W miniony piątek, 3 sierpnia, kilka minut po północy jeden z mieszkańców Jastrzębia zobaczył niecodzienny widok na skrzyżowaniu ulic Szybowej i Połomskiej. W przydrożnym rowie, w okolicach osiedla Przyjaźń, spała młoda kobieta, a wzdłuż drogi oraz po skrzyżowaniu chodziła trzyletnia dziewczynka i wręcz zanosiła się od płaczu.
Mężczyzna natychmiast zaalarmował straż miejską. Kiedy stróże porządku zjawili się na miejscu, stwierdzili, że kobieta nie jest w stanie zająć się dzieckiem, bo jest zbyt pijana, więc wezwali policję. Funkcjonariusze zawieźli dziewczynkę do szpitala. Po przebadaniu stwierdzono, że na szczęście małej nic nie dolega. Była tylko bardzo wystraszona i zziębnięta. Została umieszczona w pogotowiu opiekuńczym. Najprawdopodobniej trafi do rodziny zastępczej. 29-letnia, jak się okazało, matka miała ponad 2 promile alkoholu w wydychanym powietrzu.
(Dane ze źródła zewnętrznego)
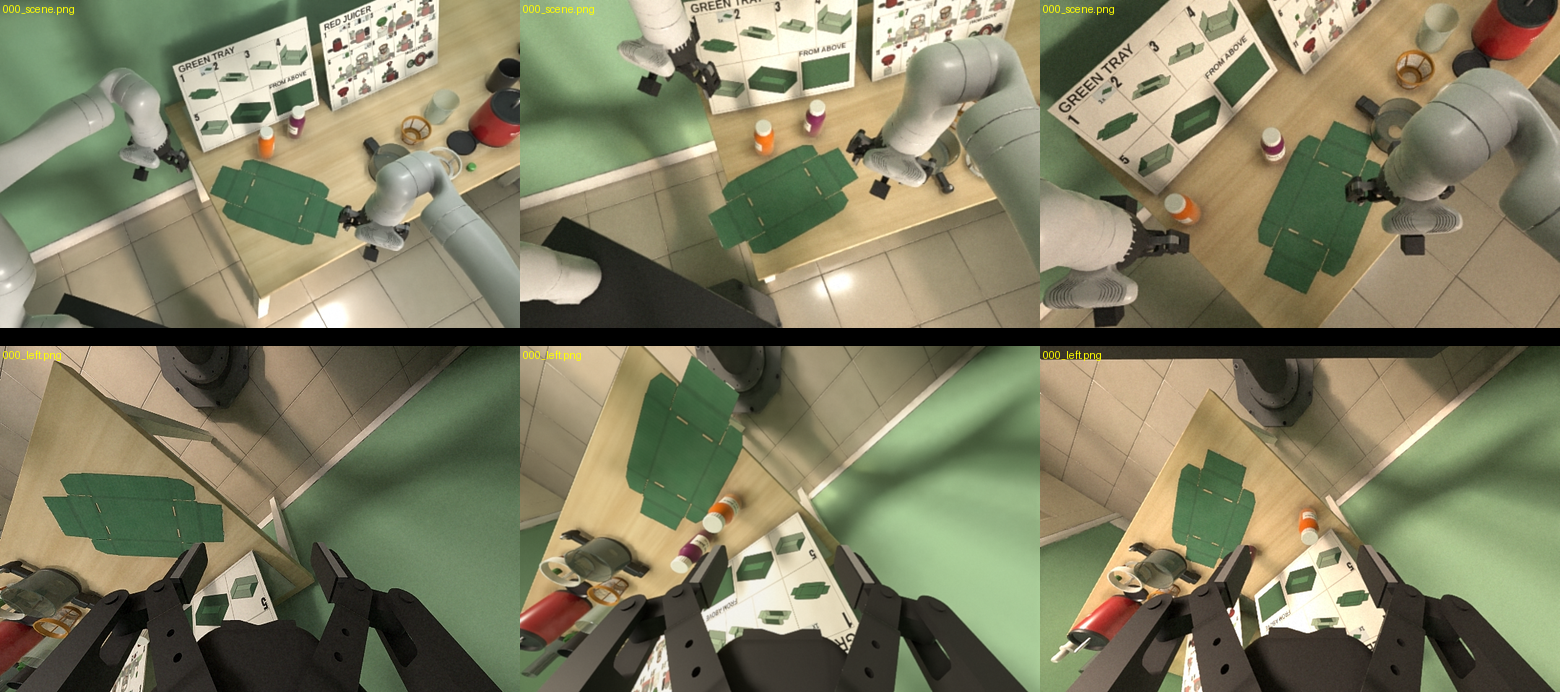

Na widok policjantów stała się bardzo agresywna, arogancka i wulgarna. Została zatrzymana do wytrzeźwienia. Udało się ją przesłuchać dopiero na drugi dzień.
Mundurowi ustalili, że była częstym gościem pobliskich barów, i to niejednokrotnie w towarzystwie trzyletniej córki. Ludzie to widzieli, ale niestety żaden ze świadków nigdy nie zgłosił tego ani policji, ani straży miejskiej. Kobiecie zostaną postawione zarzuty sprowadzenia na własne dziecko niebezpieczeństwa utraty zdrowia oraz znieważenia policjantów.